Sink or Swim, 1990

Composed of twenty-six distinctive chapters, each thematic, one word title representing a letter of the alphabet in reverse order, Sink or Swim is, in some ways, an autobiographical corollary to Su Friedrich’s The Ties That Bind, a series of allusive, poetic, and insightful third person anecdotes that deconstruct the complicated relationship between a girl – now a young woman – and her estranged, emotionally distant father.

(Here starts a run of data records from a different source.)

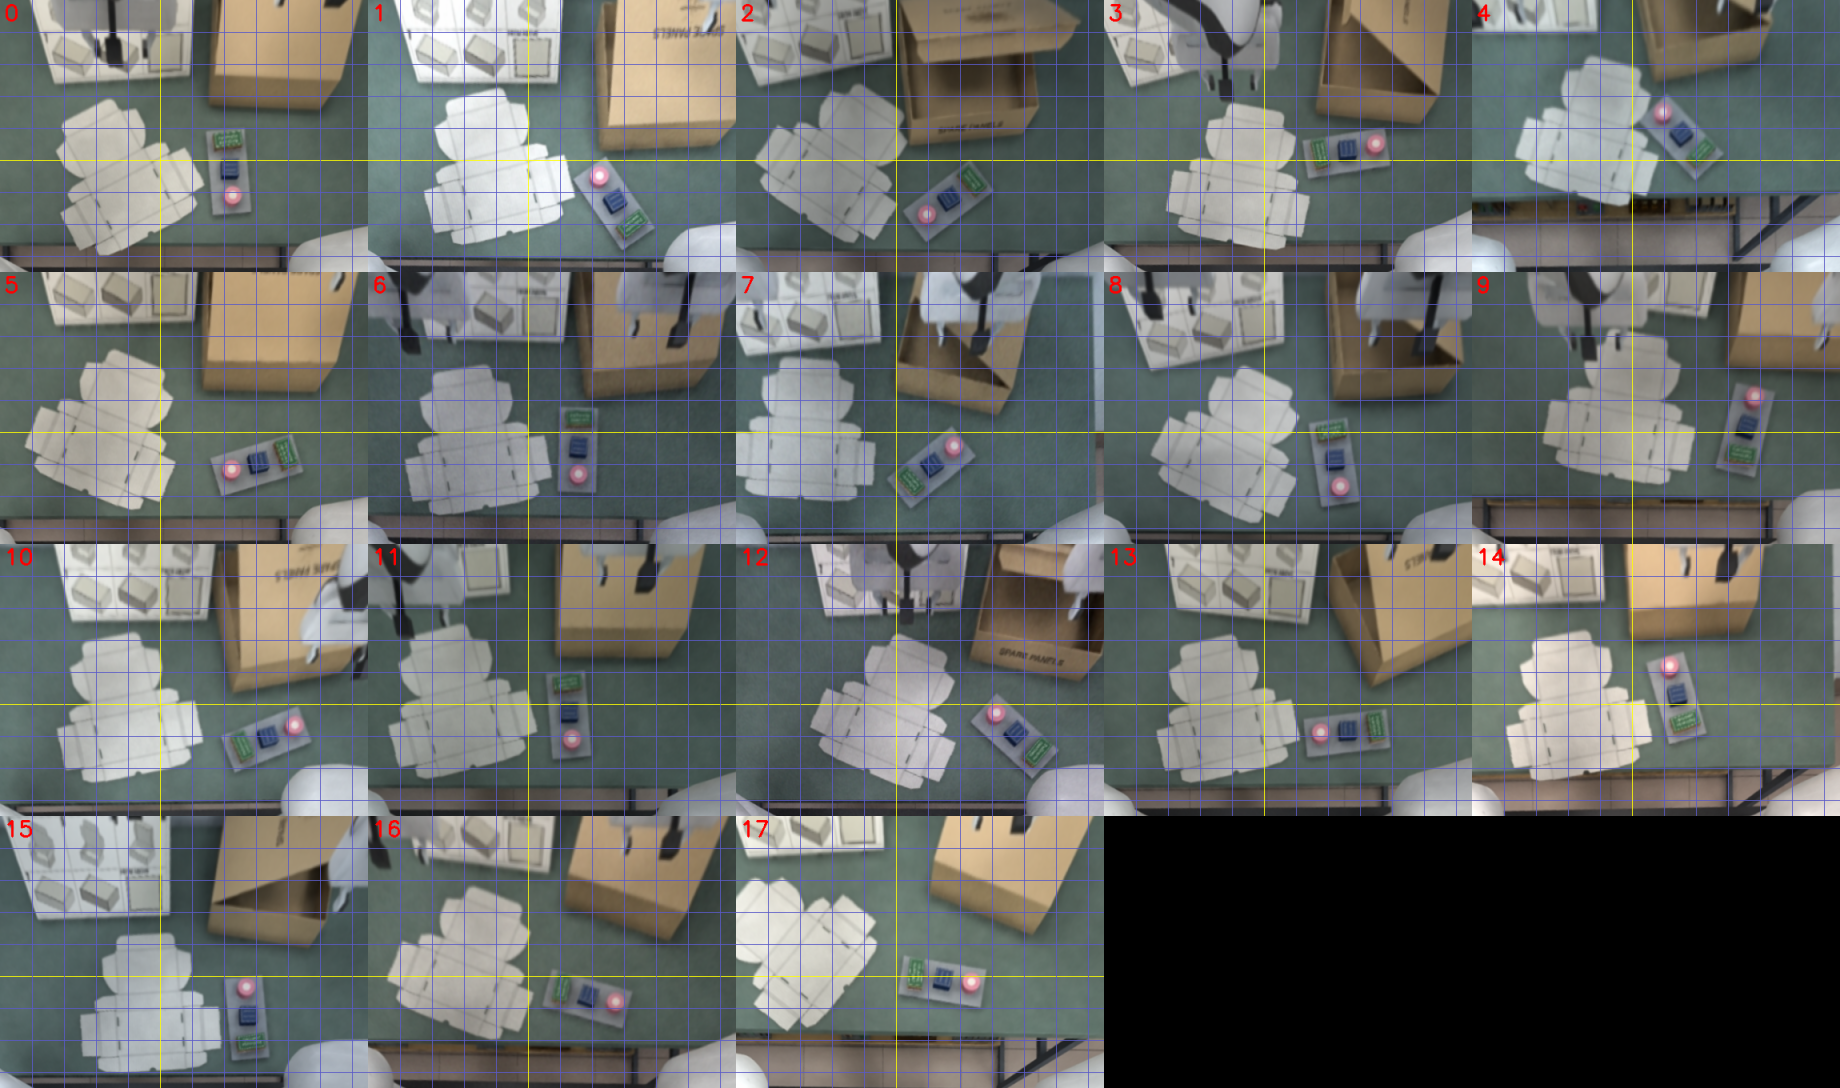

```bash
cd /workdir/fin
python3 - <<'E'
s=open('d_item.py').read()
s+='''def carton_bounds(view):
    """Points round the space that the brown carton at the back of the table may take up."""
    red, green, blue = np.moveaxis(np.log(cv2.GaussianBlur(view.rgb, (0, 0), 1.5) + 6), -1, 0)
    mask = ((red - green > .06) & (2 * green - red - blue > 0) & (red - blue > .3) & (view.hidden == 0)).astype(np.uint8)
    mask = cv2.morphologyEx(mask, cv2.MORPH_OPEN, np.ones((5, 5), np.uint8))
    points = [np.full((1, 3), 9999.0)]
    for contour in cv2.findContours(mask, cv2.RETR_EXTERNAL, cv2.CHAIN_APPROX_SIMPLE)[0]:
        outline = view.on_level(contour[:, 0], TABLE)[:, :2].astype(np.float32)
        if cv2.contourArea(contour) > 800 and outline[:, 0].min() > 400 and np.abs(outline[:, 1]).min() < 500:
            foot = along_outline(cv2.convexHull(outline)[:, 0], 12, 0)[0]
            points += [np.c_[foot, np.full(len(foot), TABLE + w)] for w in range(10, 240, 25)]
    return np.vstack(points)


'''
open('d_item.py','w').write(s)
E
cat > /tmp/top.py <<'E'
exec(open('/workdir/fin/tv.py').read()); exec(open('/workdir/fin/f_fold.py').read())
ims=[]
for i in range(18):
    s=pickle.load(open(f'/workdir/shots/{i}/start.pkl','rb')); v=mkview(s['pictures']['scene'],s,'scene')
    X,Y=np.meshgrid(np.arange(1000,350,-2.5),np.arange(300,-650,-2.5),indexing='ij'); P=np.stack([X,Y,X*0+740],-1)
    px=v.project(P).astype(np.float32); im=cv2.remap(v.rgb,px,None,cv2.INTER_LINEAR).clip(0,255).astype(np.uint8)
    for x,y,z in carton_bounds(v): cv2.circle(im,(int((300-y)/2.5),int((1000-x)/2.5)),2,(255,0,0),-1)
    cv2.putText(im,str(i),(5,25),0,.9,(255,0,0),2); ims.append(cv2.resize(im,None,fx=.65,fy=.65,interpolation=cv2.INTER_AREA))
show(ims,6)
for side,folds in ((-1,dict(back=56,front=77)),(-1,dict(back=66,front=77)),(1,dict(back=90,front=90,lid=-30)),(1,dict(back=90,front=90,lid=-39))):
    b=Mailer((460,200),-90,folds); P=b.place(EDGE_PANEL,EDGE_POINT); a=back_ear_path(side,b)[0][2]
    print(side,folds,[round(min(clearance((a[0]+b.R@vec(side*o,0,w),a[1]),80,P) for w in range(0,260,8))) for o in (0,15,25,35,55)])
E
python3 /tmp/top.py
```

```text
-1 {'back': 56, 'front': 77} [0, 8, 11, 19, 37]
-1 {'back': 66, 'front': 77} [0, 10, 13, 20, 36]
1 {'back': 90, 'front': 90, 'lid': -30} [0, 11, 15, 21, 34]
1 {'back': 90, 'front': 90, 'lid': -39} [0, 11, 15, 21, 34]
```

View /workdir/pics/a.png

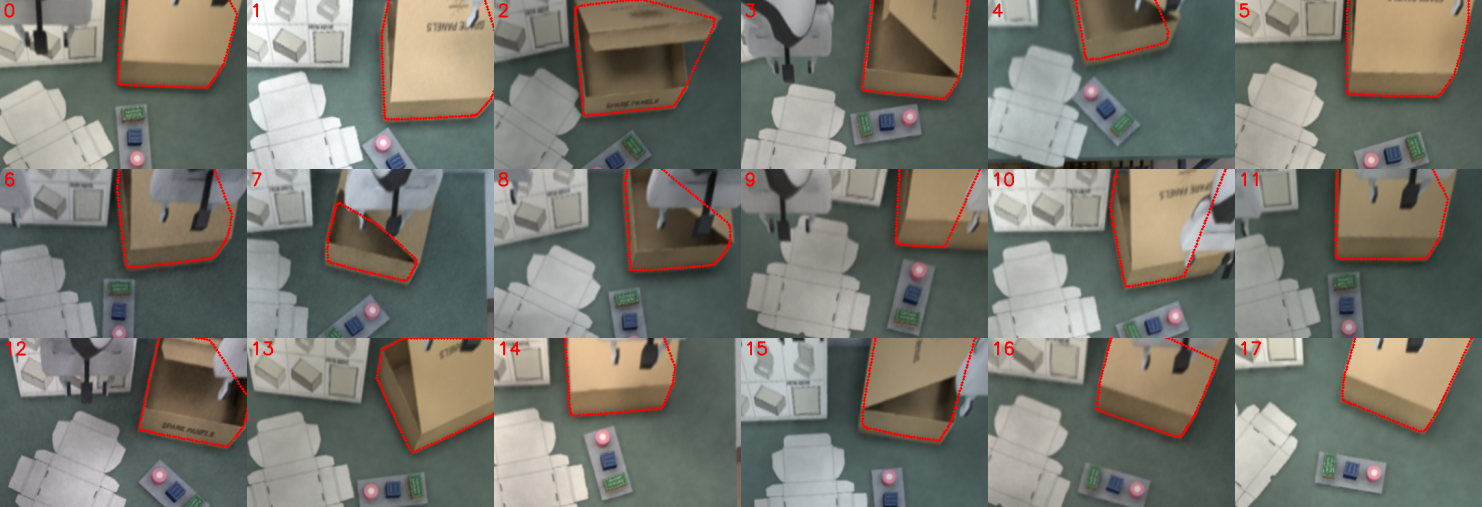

Appropriately opening with the moment of creation in a chapter entitled Zygote, as archival laboratory film footage illustrating the fertilization of an ovum traces embryonic development (a scientific approach to physiological and biological phenomena that evoke the films of Jean Painlevé and Barbara Hammer), the image of growth and cultivation is replaced in the succeeding chapter, Y-Chromosome, by the seemingly abstract composition of disembodied hands setting free a dense clump of milkweed spores into the wind. In hindsight, this odd act of metaphoric emancipation serves as a reflection of the filmmaker’s father, Paul Friedrich’s disconnection and absence from her life as well – a double-edged gesture that represents, not a custodian placing faith in a child’s journey towards maturity, independence, and sexual awakening, but a willful dissociation from the “ties that bind” a parent to his child.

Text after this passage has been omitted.